The St. Louis Beacon represents one highly ambitious test case. The three-year-old nonprofit site sees a future in developing community relationships that it can then leverage for revenue.
“We think of ourselves not as an online newspaper but as an engine of engagement,” says editor and founder Margaret Wolf Freivogel. “Our job is not just to toss information at people but to figure out how we can serve them better. That means meeting them where they are and in whatever way they find convenient.”
“The community conversation is just as important to our mission as our journalism,” says Nicole Hollway, general manager of the Beacon. “We really see it as crucial to our success not to just deliver information, but also hearing information and helping people with the information they need to make their community better.”
The mission shapes not only the content of the Beacon Web site but also extends to social media, community partnerships and organizing and facilitating regular meetings where residents can talk with one another about issues such as race, class and housing disparities – issues that people usually only talk to friends or co-workers about.

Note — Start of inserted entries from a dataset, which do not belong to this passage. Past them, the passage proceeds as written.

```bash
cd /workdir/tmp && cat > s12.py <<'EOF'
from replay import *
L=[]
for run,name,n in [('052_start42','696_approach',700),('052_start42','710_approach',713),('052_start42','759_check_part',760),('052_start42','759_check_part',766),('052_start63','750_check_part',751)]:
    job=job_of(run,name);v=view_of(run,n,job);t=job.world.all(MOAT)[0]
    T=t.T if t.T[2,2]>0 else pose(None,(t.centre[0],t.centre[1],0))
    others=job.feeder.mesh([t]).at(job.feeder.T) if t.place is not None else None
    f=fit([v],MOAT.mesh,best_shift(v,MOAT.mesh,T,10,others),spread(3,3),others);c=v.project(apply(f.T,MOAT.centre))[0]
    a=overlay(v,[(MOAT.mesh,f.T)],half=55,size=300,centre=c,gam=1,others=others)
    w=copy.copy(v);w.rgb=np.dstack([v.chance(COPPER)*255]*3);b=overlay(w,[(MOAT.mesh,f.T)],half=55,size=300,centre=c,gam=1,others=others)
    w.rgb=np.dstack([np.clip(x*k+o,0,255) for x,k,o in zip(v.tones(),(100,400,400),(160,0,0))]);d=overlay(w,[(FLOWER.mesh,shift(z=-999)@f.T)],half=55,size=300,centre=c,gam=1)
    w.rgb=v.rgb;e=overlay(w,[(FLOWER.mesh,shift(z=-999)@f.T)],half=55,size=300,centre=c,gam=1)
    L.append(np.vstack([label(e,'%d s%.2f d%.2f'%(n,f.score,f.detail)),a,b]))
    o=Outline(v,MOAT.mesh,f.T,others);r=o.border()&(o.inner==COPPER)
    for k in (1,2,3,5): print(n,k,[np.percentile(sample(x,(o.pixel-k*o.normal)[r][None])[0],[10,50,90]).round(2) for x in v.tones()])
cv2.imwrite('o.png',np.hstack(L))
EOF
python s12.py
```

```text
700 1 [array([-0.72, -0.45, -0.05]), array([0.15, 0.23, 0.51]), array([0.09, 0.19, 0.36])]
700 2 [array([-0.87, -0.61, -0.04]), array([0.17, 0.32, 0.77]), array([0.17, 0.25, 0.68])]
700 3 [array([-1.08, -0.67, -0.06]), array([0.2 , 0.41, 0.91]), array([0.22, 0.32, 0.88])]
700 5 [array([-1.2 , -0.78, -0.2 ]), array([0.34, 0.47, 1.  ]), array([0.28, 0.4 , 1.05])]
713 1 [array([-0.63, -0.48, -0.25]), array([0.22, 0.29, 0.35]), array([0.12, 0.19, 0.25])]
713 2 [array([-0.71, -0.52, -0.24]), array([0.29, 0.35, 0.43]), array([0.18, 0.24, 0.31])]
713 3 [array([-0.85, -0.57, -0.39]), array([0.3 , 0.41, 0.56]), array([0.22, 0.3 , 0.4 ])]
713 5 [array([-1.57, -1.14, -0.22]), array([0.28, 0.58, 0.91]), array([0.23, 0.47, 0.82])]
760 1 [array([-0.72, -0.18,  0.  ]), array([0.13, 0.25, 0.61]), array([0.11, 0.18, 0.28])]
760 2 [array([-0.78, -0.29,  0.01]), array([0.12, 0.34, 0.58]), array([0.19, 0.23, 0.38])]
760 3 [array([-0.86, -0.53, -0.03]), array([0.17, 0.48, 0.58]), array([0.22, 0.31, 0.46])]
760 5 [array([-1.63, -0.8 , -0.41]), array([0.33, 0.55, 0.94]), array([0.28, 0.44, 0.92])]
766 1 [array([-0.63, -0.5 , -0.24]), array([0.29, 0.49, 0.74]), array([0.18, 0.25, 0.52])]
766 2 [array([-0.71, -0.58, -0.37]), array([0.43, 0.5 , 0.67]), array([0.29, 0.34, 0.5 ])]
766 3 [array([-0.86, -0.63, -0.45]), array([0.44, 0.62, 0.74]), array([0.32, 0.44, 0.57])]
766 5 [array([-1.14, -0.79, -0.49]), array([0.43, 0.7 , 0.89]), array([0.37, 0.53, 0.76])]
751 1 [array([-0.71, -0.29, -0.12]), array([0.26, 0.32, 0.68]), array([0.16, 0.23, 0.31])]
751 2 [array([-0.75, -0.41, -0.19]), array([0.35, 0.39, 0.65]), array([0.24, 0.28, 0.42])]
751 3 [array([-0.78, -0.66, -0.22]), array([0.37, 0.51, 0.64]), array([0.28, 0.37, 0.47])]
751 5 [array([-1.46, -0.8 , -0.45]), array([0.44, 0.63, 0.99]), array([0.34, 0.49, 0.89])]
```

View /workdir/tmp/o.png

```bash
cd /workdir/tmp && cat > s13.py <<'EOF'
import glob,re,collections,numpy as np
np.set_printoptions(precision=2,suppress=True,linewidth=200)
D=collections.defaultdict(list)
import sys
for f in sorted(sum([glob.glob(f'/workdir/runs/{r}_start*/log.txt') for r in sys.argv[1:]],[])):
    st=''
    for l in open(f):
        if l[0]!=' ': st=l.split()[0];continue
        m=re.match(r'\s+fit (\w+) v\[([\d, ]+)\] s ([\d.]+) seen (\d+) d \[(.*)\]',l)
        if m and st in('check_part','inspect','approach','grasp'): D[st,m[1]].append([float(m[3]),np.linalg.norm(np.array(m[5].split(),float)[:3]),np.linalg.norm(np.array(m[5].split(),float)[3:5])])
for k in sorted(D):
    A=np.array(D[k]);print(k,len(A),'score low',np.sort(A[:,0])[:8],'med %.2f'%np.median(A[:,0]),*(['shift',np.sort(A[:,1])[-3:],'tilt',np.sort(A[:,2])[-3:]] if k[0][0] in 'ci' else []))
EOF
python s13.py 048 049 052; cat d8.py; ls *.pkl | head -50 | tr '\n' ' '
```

“Meeting new people in respectful, intelligent conversation about touchy subjects is valued and gives them hope for the future of St. Louis,” Hollway said.
It’s tough to put a value on those exchanges. But Hollway believes that if the Beacon can develop close, trusted relationships in the community, it can offer the benefit of those relationships to advertisers and sponsors.
“My long-term vision for the Beacon is that through content and conversation we can be expert in high-touch communication, in how to reach people and have an interaction with them,” Hollway says. “We will know them well.”
The Beacon, in other words, is creating a model that reconnects journalism with community and serves significant purpose of improving public consideration of civic issues. This effort could lead to a revenue source that does not now exist.
As we enter 2011, community media are experimenting with content and engagement as well as revenue, and the right combination of the three may be at the vanguard of the new economics of news.
Michele McLellan is a journalist and consultant who works on projects that help foster a healthy local news ecosystem. Her principal clients are the John S. and James L. Knight Foundation and Knight Digital Media Center at the University of Southern California. Her independent research into the emerging community news landscape is supported by The Patterson Foundation and the Reynolds Journalism Institute.